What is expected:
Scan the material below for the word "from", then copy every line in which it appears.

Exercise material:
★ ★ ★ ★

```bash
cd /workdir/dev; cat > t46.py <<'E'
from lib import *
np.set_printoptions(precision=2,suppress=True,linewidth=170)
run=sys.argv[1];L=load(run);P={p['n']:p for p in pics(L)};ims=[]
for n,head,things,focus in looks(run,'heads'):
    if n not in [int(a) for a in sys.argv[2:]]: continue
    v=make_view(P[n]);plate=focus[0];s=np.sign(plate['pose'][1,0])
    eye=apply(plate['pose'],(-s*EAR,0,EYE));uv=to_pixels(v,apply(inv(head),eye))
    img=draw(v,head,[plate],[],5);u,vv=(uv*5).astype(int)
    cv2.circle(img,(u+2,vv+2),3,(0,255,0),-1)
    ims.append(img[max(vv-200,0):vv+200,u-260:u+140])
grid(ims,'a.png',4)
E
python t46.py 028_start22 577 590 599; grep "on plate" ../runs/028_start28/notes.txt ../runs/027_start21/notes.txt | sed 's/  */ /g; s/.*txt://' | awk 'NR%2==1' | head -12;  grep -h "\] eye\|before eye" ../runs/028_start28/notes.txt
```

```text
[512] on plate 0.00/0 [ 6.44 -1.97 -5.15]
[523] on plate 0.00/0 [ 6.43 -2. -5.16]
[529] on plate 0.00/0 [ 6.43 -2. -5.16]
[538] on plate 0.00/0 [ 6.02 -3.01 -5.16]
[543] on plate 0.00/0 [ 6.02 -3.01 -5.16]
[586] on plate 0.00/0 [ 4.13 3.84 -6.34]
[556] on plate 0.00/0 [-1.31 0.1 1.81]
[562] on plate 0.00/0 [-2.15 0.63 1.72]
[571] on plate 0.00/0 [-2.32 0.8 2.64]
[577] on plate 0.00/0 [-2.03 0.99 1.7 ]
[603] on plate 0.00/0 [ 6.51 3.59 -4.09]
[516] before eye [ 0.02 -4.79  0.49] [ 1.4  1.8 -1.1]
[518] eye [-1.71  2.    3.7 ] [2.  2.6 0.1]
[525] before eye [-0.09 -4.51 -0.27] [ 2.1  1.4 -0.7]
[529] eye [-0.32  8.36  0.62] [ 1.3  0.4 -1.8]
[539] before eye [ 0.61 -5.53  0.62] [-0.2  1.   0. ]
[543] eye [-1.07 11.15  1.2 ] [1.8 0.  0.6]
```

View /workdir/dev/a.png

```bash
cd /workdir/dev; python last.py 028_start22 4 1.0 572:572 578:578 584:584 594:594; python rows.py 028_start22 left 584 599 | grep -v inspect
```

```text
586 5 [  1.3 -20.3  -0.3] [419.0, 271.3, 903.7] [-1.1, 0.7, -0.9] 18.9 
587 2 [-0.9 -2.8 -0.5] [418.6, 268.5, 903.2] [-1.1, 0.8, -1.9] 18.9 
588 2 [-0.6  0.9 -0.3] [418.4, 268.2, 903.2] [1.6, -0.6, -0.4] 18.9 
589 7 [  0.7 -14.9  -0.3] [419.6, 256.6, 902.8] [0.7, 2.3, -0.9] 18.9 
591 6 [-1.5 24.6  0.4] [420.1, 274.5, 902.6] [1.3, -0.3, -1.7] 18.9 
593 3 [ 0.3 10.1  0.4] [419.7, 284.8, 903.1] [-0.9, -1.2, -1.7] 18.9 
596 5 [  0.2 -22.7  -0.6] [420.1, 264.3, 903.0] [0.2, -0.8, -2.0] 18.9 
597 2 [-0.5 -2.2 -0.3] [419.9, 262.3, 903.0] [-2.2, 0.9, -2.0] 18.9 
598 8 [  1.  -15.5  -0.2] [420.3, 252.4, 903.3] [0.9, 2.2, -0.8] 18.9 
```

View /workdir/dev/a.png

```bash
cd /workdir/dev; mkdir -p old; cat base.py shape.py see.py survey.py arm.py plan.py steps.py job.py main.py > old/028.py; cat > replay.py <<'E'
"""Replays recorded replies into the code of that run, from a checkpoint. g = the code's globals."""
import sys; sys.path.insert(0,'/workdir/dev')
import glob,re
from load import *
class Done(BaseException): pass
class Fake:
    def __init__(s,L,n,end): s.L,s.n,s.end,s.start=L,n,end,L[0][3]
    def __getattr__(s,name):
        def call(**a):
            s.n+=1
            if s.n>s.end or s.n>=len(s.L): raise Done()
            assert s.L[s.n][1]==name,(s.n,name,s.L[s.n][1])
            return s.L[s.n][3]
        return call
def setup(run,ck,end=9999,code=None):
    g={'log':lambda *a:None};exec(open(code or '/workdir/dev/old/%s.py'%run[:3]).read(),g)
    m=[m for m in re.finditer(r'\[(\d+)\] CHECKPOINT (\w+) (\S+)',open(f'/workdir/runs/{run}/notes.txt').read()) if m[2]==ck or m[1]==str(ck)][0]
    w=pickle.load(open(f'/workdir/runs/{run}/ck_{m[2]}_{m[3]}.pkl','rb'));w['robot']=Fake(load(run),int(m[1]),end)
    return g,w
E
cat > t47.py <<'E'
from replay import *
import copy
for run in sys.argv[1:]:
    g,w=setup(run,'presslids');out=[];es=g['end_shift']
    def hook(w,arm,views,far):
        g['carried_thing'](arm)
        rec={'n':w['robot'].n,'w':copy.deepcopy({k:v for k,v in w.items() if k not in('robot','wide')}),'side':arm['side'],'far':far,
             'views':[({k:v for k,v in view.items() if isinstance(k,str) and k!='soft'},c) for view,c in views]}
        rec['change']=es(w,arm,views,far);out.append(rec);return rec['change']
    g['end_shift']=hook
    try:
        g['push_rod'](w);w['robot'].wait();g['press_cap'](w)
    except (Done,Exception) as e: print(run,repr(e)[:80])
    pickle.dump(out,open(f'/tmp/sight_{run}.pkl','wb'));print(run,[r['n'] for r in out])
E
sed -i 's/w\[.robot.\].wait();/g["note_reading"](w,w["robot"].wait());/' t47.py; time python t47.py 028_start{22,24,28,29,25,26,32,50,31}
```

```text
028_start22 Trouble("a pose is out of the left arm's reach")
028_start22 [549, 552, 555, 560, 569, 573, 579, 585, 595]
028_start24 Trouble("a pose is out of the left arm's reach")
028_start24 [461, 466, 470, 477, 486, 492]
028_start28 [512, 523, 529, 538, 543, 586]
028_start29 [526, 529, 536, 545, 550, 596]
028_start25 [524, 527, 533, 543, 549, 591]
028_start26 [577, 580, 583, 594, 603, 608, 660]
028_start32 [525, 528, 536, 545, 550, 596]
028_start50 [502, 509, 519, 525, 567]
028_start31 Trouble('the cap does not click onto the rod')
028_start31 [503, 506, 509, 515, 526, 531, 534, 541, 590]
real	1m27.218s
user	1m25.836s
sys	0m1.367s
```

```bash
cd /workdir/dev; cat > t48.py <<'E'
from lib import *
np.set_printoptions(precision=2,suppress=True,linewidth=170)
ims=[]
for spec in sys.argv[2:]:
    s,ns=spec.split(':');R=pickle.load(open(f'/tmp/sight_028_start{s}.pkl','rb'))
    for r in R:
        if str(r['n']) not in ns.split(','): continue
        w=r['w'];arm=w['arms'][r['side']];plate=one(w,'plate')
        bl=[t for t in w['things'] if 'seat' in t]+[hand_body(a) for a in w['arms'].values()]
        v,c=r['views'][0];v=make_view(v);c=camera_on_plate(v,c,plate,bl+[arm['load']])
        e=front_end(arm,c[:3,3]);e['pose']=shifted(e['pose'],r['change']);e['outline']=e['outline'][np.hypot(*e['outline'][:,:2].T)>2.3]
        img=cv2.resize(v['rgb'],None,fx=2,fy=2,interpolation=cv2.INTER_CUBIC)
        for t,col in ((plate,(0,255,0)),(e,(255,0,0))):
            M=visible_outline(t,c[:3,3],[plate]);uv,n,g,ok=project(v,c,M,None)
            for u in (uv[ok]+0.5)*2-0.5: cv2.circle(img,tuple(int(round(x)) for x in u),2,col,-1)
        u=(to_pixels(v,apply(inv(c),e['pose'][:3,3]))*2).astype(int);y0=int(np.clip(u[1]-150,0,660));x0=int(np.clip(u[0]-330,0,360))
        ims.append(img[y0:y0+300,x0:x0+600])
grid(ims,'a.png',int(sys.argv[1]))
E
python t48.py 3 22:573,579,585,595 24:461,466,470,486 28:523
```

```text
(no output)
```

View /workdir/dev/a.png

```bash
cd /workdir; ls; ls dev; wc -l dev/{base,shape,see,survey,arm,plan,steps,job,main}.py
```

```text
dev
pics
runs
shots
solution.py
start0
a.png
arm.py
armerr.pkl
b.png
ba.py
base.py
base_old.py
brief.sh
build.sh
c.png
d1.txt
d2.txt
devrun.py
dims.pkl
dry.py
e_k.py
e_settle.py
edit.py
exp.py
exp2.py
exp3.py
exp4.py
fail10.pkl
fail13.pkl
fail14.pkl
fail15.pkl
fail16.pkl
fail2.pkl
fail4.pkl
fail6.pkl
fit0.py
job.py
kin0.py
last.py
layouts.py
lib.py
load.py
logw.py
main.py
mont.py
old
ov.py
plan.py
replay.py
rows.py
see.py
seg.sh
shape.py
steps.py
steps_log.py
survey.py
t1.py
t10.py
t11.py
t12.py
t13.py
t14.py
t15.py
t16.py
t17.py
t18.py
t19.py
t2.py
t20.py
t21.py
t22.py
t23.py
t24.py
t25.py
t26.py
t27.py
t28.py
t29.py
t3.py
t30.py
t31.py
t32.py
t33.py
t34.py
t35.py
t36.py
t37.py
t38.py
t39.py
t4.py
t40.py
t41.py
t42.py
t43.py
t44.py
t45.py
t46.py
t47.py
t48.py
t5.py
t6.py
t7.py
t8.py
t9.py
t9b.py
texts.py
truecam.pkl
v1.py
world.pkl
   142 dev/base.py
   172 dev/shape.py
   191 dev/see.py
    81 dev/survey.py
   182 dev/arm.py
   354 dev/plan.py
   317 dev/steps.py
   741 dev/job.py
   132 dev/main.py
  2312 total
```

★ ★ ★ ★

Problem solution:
from lib import *
"""Replays recorded replies into the code of that run, from a checkpoint. g = the code's globals."""
from load import *
from replay import *
from lib import *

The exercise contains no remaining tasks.